Much of the focus in the media realm of late has centred on the revenue side of public finances – both in expected revenue shortfalls, and the options available for government to shore up its tax base.

The Federal Government is the biggest circus in town, so that’s where most interest lies, but there are other trends in government – on the expenditure side, and largely driven at state level, that are worth noting.

There’s an unremarked but important evolution in the extent to which state governments are becoming more innovative and flexible in their approach to procuring both capital items and service/program delivery by and from the private and non-government sector.

In recent times the New South Wales and Victoria Governments have introduced or announced a range of reforms and policy initiatives across government procurement, covering major infrastructure projects through to small community service programs

New South Wales is now seeing the first fruits of its ‘unsolicited proposals’ framework, introduced by the O’Farrell Government, that has given rise to proposals including Transurban’s F3 to M2 tunnel link, Crowns’ hotel and VIP gambling facility plans at Barangaroo, and a bid from Echo Entertainment to further develop The Star casino.

Following this path, the Victorian Government announced in its December 2012 economic statement, Securing Victoria’s Economy, that “the Government will implement a clear framework for consideration of unsolicited private sector proposals for infrastructure investment.”

Implementing a framework for consideration of unsolicited proposals allows government, in a transparent and accountable manner, to assess project and policy ideas developed outside of government.

It allows government to harness the creativity and expertise of the private and non-government sectors in providing solutions to public needs. In turn, it provides the process direction and certainty necessary to encourage external parties to be pro-active in developing and taking their ideas to government for consideration.

‘Public Private Partnerships’ (PPPs), as an infrastructure financing and delivery model have been used for some time now across Australian jurisdictions with somewhat mixed success – particularly for the private sector.

Shortcomings range from the significant expense of participating in a bid process through to difficulties in demand forecasting (most notably for toll road projects) and attendant risk assessment, and in a post-GFC environment, constraints on privately raised financing.

Governments are looking to address these areas, and are also expanding the fields in which they are willing to apply PPPs.

Victorian Treasurer Michael O’Brien has announced a set of reforms for PPPs to streamline the bid process, assess value for money of proposals, and to incorporate the potential for new financing models, including forms of joint private and public financing.

In NSW, the O’Farrell Government has determined that the new 423-bed Northern Beaches hospital in Frenchs Forest will be delivered as a new variation on traditional PPP models in the public health space, offering both public and private beds, with the Government taking over the facility after 20 years.

It’s not just in the provision of buildings and roads and other capital items that there’s a quiet evolution in government thinking.

At the other end of the public services spectrum, governments are looking at fundamental changes in how and by whom community services are designed and delivered.

The NSW Government is the first in Australia to trial the use of ‘Social Benefit Bonds’ (SBBs), an adaptation of models used overseas including under the UK Government’s ‘Big Society’ policies.

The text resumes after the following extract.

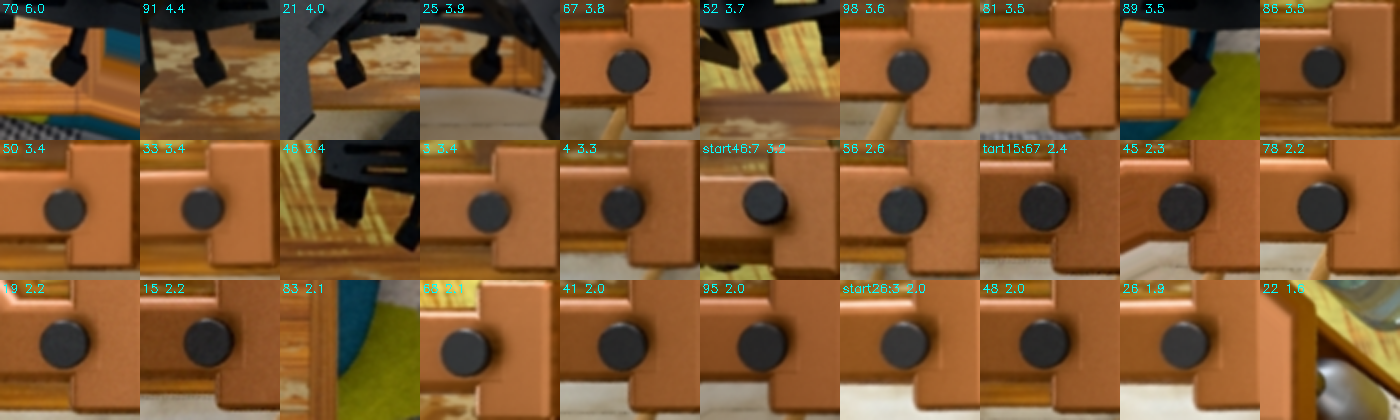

As my colleague at The Agenda Group, Catherine Macneil explained in her recent article on SBB’s:

SBBs are financial instruments that pay a return based on the achievement of agreed social outcomes. Investors fund the delivery of services targeted at improving a particular social outcome and the achievement of this outcome should reduce the need for, and therefore government spending on, acute services.

Part of the resultant savings are then used to repay investors’ principal and make additional reward payments, the level of which is dependent on the degree of outcome improvement achieved.

SBBs encourage contracting agencies to foster greater innovation and flexibility in program design, focussed as they are on driving outcomes, rather than the traditional output measures of conventional service delivery.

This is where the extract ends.